В третьей главе этой книги – «Непроизводимое» – рассматриваются рассказы и пьесы Антона Чехова, в которых, можно сказать, предвосхищено представление Нанси о сообществе как о появлении некоего мостика «между» как такового. Я исследую изображение женских отношений в этом новом для литературного реализма контексте на примере нескольких чеховских рассказов: в их числе – «Припадок», «Бабье царство», «Бабы» и «В овраге». Чехов выражает глубочайший скептицизм в отношении идеи, согласно которой сообщество опирается на некие трансцендентные ценности, сам же показывает имеющие нравственный смысл, но похожие на вспышку моменты «со-явления» между женщинами, пребывающими в условиях жуткой нищеты в богом забытой деревенской глуши. В создаваемом Чеховым мире заметны распад семьи, изгнание личности из общины и кризис человеческого общения на пороге ХХ века. Если в классическом русском романе диалог между персонажами принимает форму взаимодействия между неотъемлемыми автономными сознаниями, то у Чехова диалог выливается в форму жалких выкриков людей или нечеловеческих существ, которые являются просто сингулярностями, пытающимися вступить в контакт друг с другом лишь для того, чтобы обнаружить степень собственной конечности. Главной темой и структурообразующим принципом чеховского письма можно считать отказ сообщества – или смерти – совершать работу и наделять что-либо смыслом. Отголоски критики, которой Чехов подвергает само понятие «трансцендентные ценности», докатились до XXI века. И все же в них остается слабая надежда на то, что перед лицом страшных несчастий между людьми, объединенными собственной ранимостью, иногда может возникать легкое подобие общности. Завершается третья глава разделом, посвященным фильму-экранизации современного русско-украинского кинорежиссера Киры Муратовой «Чеховские мотивы» (2002), где эти темы и идеи подверглись переработке. В муратовской интерпретации произведений Чехова подчеркнуто слияние человеческого и животного начал и тот «распад» сообщества и сообщения, который наблюдался уже в ее время.

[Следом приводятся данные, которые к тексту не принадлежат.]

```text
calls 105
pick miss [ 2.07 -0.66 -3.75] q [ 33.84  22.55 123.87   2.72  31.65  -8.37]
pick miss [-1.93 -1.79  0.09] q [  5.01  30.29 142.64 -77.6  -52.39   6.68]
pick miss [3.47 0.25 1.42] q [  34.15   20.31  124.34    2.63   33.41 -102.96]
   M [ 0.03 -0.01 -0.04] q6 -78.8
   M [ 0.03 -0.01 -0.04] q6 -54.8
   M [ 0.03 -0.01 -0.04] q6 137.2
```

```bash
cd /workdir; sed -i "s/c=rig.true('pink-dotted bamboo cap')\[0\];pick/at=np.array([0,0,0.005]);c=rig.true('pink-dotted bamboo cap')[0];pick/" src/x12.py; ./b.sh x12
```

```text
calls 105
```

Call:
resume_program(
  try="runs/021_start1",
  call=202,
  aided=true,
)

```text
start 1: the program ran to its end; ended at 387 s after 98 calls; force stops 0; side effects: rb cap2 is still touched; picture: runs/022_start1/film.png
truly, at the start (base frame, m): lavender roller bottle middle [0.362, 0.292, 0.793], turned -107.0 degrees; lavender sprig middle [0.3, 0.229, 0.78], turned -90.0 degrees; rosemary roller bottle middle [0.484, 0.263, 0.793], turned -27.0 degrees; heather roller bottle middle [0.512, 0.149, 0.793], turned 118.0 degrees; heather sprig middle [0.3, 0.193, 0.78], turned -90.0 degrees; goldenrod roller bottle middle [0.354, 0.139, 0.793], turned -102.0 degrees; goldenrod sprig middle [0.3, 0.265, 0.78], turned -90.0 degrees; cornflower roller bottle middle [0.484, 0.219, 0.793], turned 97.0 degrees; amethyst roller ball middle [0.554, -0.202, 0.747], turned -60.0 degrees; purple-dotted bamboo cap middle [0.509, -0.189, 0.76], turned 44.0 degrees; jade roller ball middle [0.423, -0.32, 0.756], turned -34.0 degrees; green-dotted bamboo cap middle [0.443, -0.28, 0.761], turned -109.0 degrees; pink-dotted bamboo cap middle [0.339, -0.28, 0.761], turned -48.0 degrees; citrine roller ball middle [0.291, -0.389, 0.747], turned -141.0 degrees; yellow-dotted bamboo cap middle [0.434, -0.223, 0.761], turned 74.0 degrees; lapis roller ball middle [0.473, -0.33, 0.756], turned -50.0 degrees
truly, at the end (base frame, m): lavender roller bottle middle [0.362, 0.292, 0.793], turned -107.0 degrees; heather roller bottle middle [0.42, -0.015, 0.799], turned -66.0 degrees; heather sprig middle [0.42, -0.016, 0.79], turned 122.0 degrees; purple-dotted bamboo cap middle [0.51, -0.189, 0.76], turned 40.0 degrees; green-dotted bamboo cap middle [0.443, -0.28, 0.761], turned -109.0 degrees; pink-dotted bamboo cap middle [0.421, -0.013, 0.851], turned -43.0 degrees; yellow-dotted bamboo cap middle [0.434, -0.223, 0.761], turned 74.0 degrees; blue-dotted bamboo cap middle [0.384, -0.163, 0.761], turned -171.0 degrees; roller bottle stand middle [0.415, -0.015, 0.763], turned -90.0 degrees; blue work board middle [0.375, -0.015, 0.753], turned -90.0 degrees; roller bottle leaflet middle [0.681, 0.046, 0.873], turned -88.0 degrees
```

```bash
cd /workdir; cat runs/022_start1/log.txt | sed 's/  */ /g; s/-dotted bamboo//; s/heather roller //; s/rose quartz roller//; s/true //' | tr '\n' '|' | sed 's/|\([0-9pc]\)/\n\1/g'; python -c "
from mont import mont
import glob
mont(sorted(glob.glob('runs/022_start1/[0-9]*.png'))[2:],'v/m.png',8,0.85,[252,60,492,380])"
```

В четвертой главе – «Эротическое» – рассматривается изображение женского сообщества в декадентской, натуралистической и символистской литературе рубежа XIX–XX веков. Модернизирующее давление разросшегося капиталистического рынка, профессионализация медицины, спрос на популярную литературу и революционная деятельность, а также влияние французского натурализма и появившегося в России «нового религиозного сознания»[44 - Термин «новое религиозное сознание» был введен Дмитрием Мережковским. См.: Bird R. The New Religious Consciousness // A History of Russian Philosophy: Faith, Reason, and The Defense of Human Dignity. P. 266–284, 269.] существенно изменили литературу и, в частности, манеру писателей изображать женщин. Скандальная известность повести Толстого «Крейцерова соната», где ярко проявились его апокалиптические страхи перед полом и телесностью, вывели женский вопрос и тему гендерных различий на первый план публичных дискуссий, и новые, молодые писатели явно сочли, что писать на эти темы можно и нужно. И Максим Горький в рассказе «Васька Красный», и Александр Куприн в романе «Яма» использовали образ публичного дома из чеховского рассказа «Припадок» как отправную точку – чтобы заявить о своих правах на наследие реализма и передать апокалиптическое ощущение будущего, надвигающегося на Россию. Отражая развивавшиеся в ту пору понятия о коллективе, товариществе и рабочем сознании, эти писатели изображали публичный дом как символ и как очаг общинного, стихийного насилия, способного полыхнуть внезапным и мощным пламенем, как только ослабнет внешнее давление. В их рассказах женское сообщество становится своего рода козлом отпущения, на которого валят вину за всевозможные пороки современного мира.